Дмитрий Вощинин - Зарисовки на запотевшем стекле (сборник)
На следующее утро прибыли в приморский город. Серый и неуютный, он казался безликим из-за своих одинаково невзрачных невысоких домов. Вдалеке за городом просматривались черно-белые скалы и участки темно-синей морской глади. На улицах в основном военные люди в черных шинелях, идущие то строем, то в одиночку. Даже немногие гражданские, казалось, шли напряженно, по-военному. Автомобили, в большинстве грузовые, тоже, как по команде, монотонно двигались по серой дороге.
Строем, растянувшимся метров на пятьдесят, двинулись в город, долго шли молча, пересекая улицы, огибая дома и поворачивая в проулки. Смотреть вокруг не хотелось. Наконец, вошли в огороженное глухим забором здание, походившее на большой барак.
Некрасивое, как снаружи, так и внутренними помещениями, оно неожиданно по-отечески накормило и переодело их в новую военную форму. Во всем этом преображении было много казенного, хотя процесс переодевания внес некоторое оживление и интерес к своему новому положению.
После того, как ребята получили обмундирование, оделись в красивую морскую форму и стали вдруг похожи друг на друга, смех, улыбки и даже восторги не сходили с их лиц. Продолжая по-детски смеяться и дурачиться друг перед другом, они не отдавали себе отчет в том, что это был завершающий шаг к началу новой для них военной службы, надолго отодвинувший их от прошлого.

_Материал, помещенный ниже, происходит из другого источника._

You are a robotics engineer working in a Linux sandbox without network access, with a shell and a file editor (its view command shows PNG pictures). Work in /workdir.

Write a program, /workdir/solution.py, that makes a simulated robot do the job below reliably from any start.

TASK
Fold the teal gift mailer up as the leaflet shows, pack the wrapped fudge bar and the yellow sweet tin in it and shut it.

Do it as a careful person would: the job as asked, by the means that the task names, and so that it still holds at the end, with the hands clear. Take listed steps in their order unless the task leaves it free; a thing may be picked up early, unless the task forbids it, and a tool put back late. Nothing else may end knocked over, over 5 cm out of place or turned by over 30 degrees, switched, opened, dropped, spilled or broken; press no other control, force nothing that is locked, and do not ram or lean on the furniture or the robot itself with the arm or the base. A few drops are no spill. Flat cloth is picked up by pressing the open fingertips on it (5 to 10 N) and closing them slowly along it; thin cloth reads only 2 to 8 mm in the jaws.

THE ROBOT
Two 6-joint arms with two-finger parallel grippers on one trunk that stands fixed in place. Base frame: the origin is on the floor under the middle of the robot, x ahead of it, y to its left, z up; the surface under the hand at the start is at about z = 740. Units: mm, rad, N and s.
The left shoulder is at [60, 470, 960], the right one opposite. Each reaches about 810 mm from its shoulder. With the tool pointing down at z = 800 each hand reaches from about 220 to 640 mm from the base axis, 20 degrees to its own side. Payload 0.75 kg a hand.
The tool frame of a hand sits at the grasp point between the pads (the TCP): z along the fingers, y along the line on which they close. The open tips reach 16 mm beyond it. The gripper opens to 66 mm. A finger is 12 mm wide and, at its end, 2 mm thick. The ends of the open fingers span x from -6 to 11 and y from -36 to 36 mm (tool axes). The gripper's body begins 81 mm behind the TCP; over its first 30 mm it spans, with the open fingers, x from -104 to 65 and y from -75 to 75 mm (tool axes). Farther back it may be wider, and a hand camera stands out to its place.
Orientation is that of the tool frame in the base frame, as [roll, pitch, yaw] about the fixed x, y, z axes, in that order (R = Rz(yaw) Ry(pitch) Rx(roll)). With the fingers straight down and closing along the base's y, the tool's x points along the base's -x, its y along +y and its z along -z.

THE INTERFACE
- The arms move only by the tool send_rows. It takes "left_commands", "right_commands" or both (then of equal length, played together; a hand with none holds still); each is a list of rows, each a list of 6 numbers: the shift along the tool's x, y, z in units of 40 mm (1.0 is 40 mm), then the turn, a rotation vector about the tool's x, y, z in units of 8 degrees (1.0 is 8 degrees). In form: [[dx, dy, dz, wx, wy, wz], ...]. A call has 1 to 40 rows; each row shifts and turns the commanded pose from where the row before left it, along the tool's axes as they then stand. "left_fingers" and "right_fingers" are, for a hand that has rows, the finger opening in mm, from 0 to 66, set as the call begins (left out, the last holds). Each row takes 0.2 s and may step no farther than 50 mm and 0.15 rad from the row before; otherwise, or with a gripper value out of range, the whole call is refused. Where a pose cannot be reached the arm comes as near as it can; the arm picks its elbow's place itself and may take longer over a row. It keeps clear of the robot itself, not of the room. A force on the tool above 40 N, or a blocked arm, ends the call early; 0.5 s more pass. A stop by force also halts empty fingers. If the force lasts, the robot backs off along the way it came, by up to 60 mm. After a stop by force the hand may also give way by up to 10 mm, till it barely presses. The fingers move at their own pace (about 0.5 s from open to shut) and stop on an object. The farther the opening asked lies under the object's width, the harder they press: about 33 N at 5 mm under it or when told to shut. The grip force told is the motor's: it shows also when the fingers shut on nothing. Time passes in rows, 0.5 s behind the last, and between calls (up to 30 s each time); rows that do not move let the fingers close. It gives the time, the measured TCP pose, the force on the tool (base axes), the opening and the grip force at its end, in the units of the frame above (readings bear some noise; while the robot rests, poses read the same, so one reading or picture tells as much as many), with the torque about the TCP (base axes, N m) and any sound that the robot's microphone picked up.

В руках каждого оказался вещмешок, туго набитый обмундированием, включая сезонное, зимнее и прочее дополнительное, поначалу с непонятным назначением.
На этом путь не закончился, к вечеру, часов в шесть, большая часть команды погрузилась на пассажирский теплоход, очень добротный, с просторными каютами, залами для отдыха, ресторанами. После казарменных помещений и общего вагона ребята, одетые в новую морскую форму, почувствовали себя увереннее и с интересом ждали начала движения теплохода. Отплытие было отмечено духовым маршем, что придавало торжественность всему происходящему. По судну все перемещались свободно, даже могли приобрести сигареты или вино в баре ресторана. Свобода несколько расслабляла, хотя внутренняя тревога оставалась. Шел уже третий день необычного пути, а пункт назначения по-прежнему был неизвестен.
Тимофей попал в четырехместную каюту. Ребята в ней оказались на редкость приветливыми и как-то сразу расположились друг к другу. На оставшиеся деньги тут же в складчину купили спиртное, шоколад и, объединив все это с сухим пайком, устроили пир, совершенно объективно догадываясь, что подобного может долго не повториться.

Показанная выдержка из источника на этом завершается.